Family budget expenses plus savings comparisons over a 10 year period
Note that for simplicity of calculation, the mortgage payment and related taxes have been subtracted from income since it remains the same for long periods and doesn't change with inflation.
Family A is above poverty level and has two wage earners at an annual combined $35,000.00 salary. They max out their pay adjustments after 6 years employment, and only get 3% annual raises. They have few prospects of moving up in job position, but it sometimes happens. They have three children, with the typical rapidly rising child related expenses. They haven't been able to save any money - it always goes for something essential. They are buying their home, and their house payment on their $120,000.00 house is $778.00, which is removed from their expenses since it doesn't change with inflation. Their savings are $0.00. Their total yearly expenses equal their combined salary. They have turned to credit card debt as a way of keeping their budget on track and handling unexpected things like car repair expenses, at a rate of 13%. The first year credit card debt is $500.00, and grows over five years to ~ $4000.00. They would like to send their children to college, but don't see a way to do it.
After just 7 years, Family A owes $6880.00 in credit card debt, has a $344.00 a month credit card bill, and puts the debt back on it as fast as they pay it off. So that's about $1100.00 a year Family A is sending to someone else. Things started out with a balanced budget, they tried to live responsibly, they used the credit card mostly to even out their budget and keep it caught up, and they have no idea how they got into this ridiculous financial position. Next year they add $4165.00 to their credit card debt, and will have to refinance their house to make ends meet, at which time the debt cycle will start all over again.

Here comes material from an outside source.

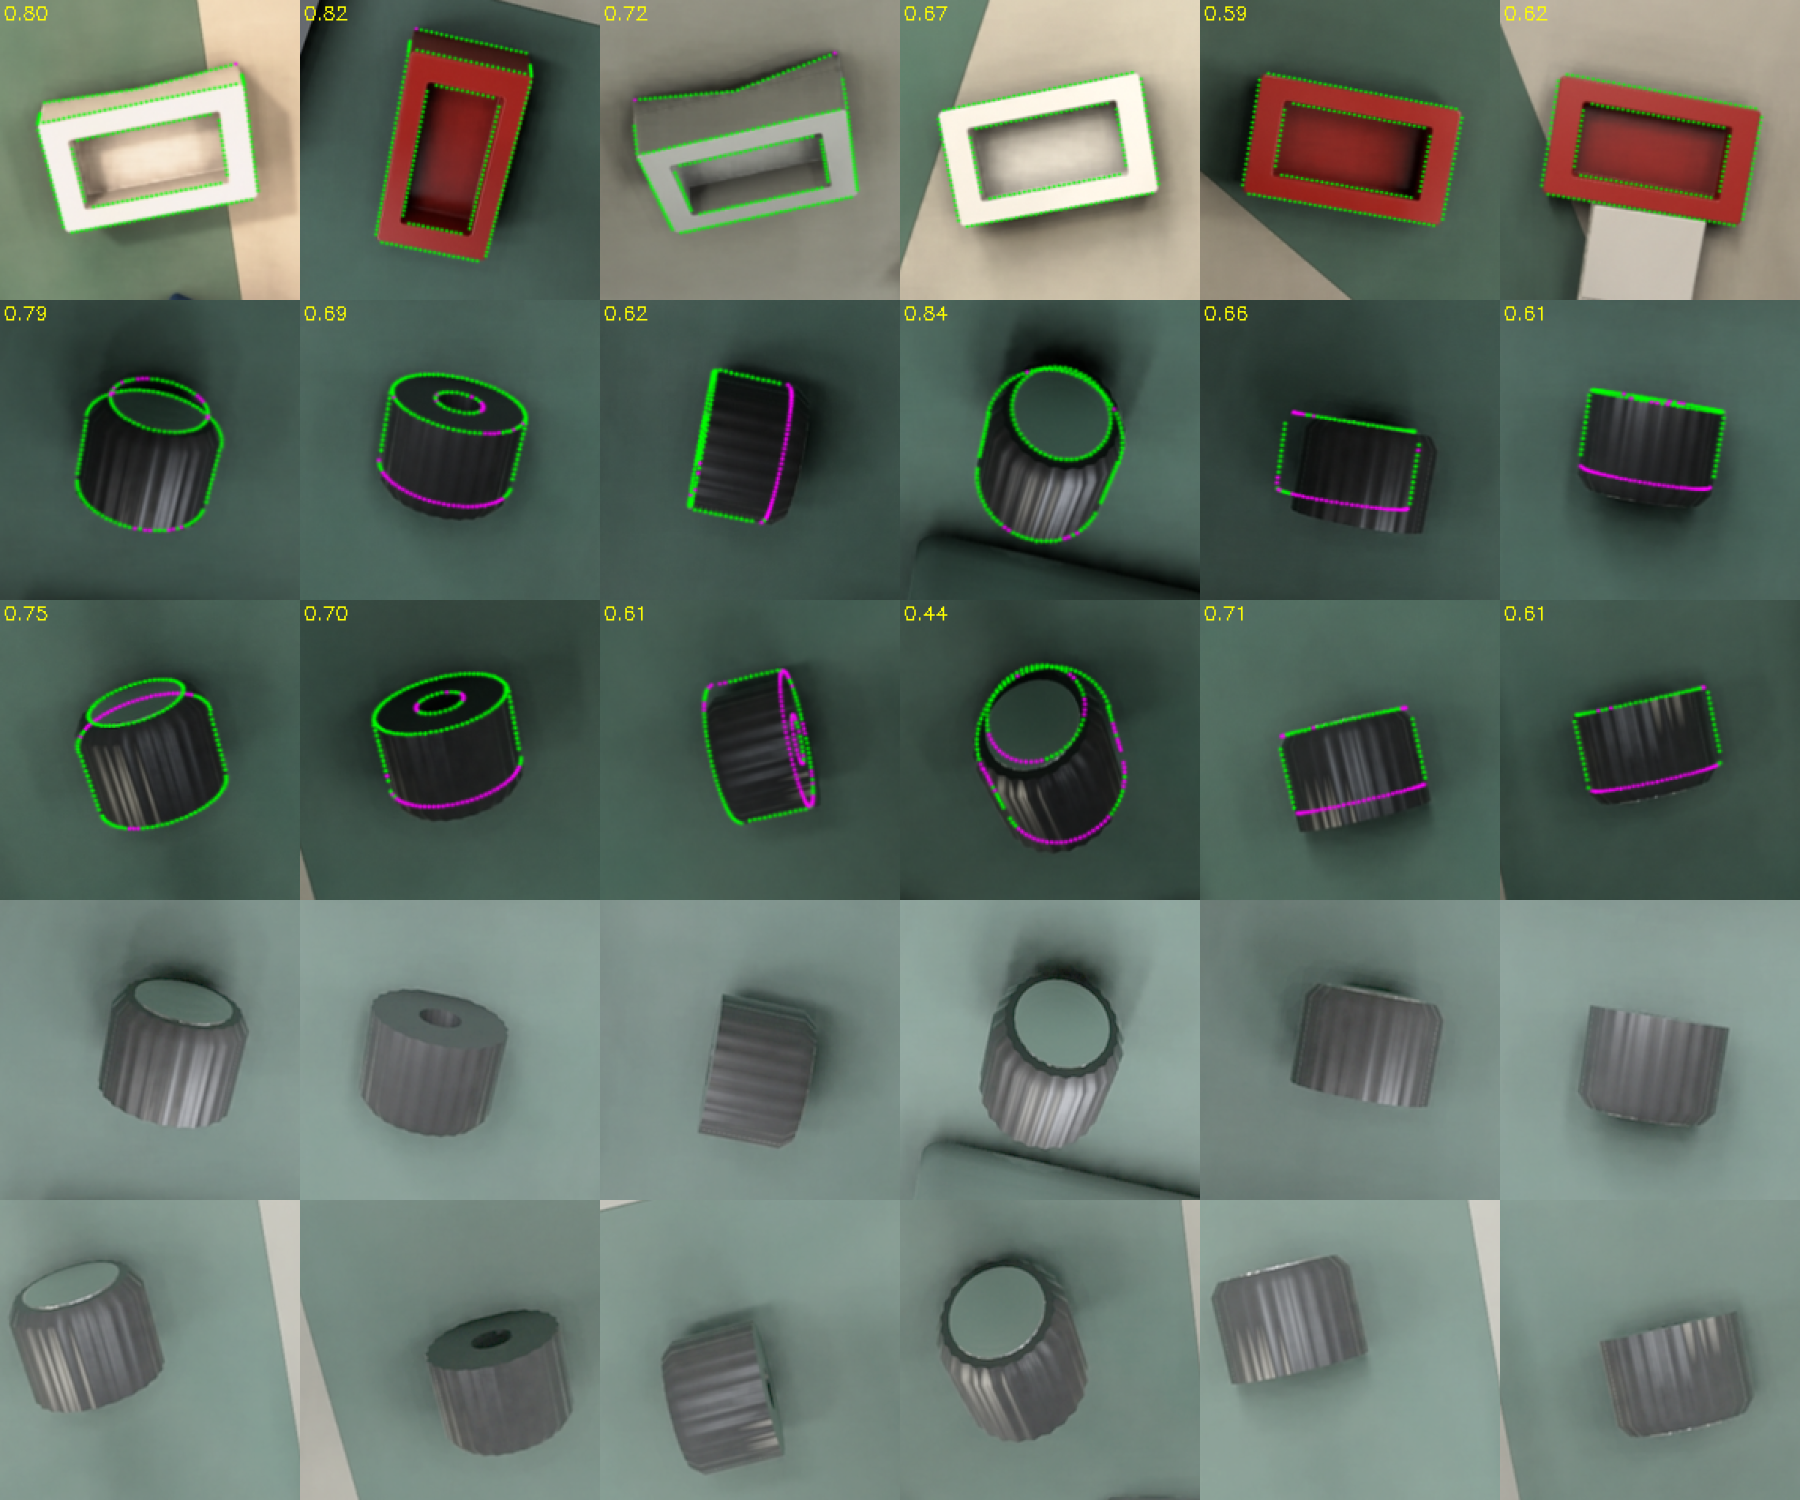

Family B is middle class, an average family, with similar characteristics to Family A, although they have more job promotion potential. They have a combined annual salary of $50,000.00. Their budget is tight, so they have little discretionary spending money. They use credit cards for unusual expenses and try to pay them off, but they usually don't. They are buying their home, and their house payment on their $150,000.00 house is $1,011.00, which is removed from their expenses since it doesn't change with inflation. They elect to save $250.00 per month. Their budget, including savings, starts at $50.00, and their total yearly expenses are $45,000.00. The first year credit card debt is $1000.00, and grows over 5 years to ~ 7000.00, which is typical for the average US family. They hope that their savings will get their children into college, but know their children will also have to work and depend on loans and scholarships.
After 10 years, Family B has accumulated the average $7000.00 in debt by not paying down their credit card balance (except when promoted) and just letting it accumulate and charging even more. They are no longer able to save, and must now either use their savings to pay off credit card debt and meet their budget, or refinance their house. They have $350.00 less each month to spend because it goes to the credit card payment. During this time, they have contributed $4100.00 in interest charges to the economy (other's pockets).
Family C has had some advantages, but they do keep their budget loaded. They are not wealthy. Their house is mostly paid for, but their payment is high, and they have huge car payments, so they have little discretionary money for spending. Their combined annual salary is $100,000.00. Their budget, including starting savings, is $90,000.00, and their discretionary spending is higher. They are buying their home, and their house payment on their $200,000.00 house is $1,167.00, which is removed from their expenses since it doesn't change with inflation. They elect to save $20,000.00 a year, and when their savings reaches $100,000.00 they put their new savings into stocks. Their total yearly expenses are $65,000.00. They plan to send their children to college.
Family C manages to accumulate $384 thousand in savings over ten years through savings and then after 5 years investing in stock at a 15% return. They could easily have saved even more by holding expenses down as their income went up.
The impact on families
Family A could make it OK without credit card debt, if they had a way to smooth out their budget and handle unexpected expenses. This debt forces it to refinance their house after just 5 years, which is a large economic loss in interest ($43,000.00 directly over 30 years, or had they been able to save it for retirement: $99,223.62).
Family B will make it OK with credit card debt, but it has a substantial impact due to loss of the ability to save and loss due to refinancing their mortgage.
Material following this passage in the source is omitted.